ANMLY #29 :: Comics

Featured in this folio:

Introduction

Blessedly, the comics section has returned to Anomaly after a single-issue hiatus. Forgive us—me, rather—for its short absence. Personally, the break was a necessity, largely (but not solely) because I was working on my own comics. I’d given myself a deadline to complete a manuscript that has been in the works for nearly five years, and in the final effort, I was reminded, yet again, of how labor-intensive the comics-making process is. 

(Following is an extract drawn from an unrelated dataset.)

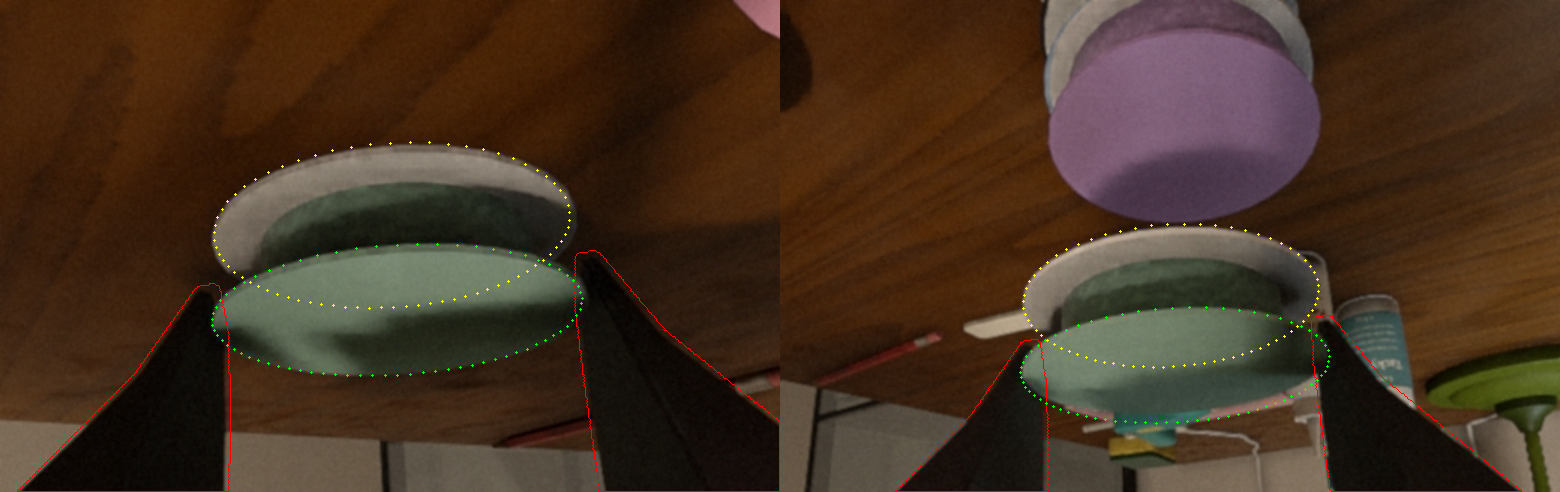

Of course, every cartoonist has their own process, but regardless of how you go about it, the combination of writing, drawing, inking, and coloring is not only time consuming, but also physically exhausting. In the months preceding my deadline, my partner and kids became resigned to the sight of me hunkered over my drawing desk at every free moment, often late into the night. I had become boring, tired, sore, and irritable—and for what? Some meager scribbles? It’s not as if comics are a particularly revered medium. And yet, by some compulsion, I was making them.

This is, I imagine, a shared experience among cartoonists—this thought: Why do I do this? Why make comics?

And yet, for all the flack comics have taken over the years—flack that has shifted more recently to indifference—for those enveloped in the practice, there is something poetic, even sacred, in the paneled, paginated rhythms of the comics spread. And for those paying attention, it’s clear that the DNA of comics is steadily informing the multi-media logic of the digital age. It’s our memes, our readymade cache of emojis, our Twitter and Instagram feeds, not to mention the source material for the most lucrative stories in contemporary media.

What I’m getting at is this: whatever their larger cultural status, comics are important. And not only are comics important, but the comics in Anomaly are important. The comics we seek out and publish are those that are pushing the boundaries of the medium; comics that fiddle with the borderlines of cartooning, and the poetics of visual-verbal hybrids. This is the unsung avant-garde, the research and development arm of contemporary visual culture, and this issue is no different.

Further, the five amazing artists that comprise Anomaly 29’s comics section are, in addition to being brilliant comics-makers, kind, patient, and oh-so generous. I feel extremely grateful to present them here, as stalwart examples of what comics can do, and where comics are going: if you want to understand the future of our hyper-mediated, visual-verbal world, start here.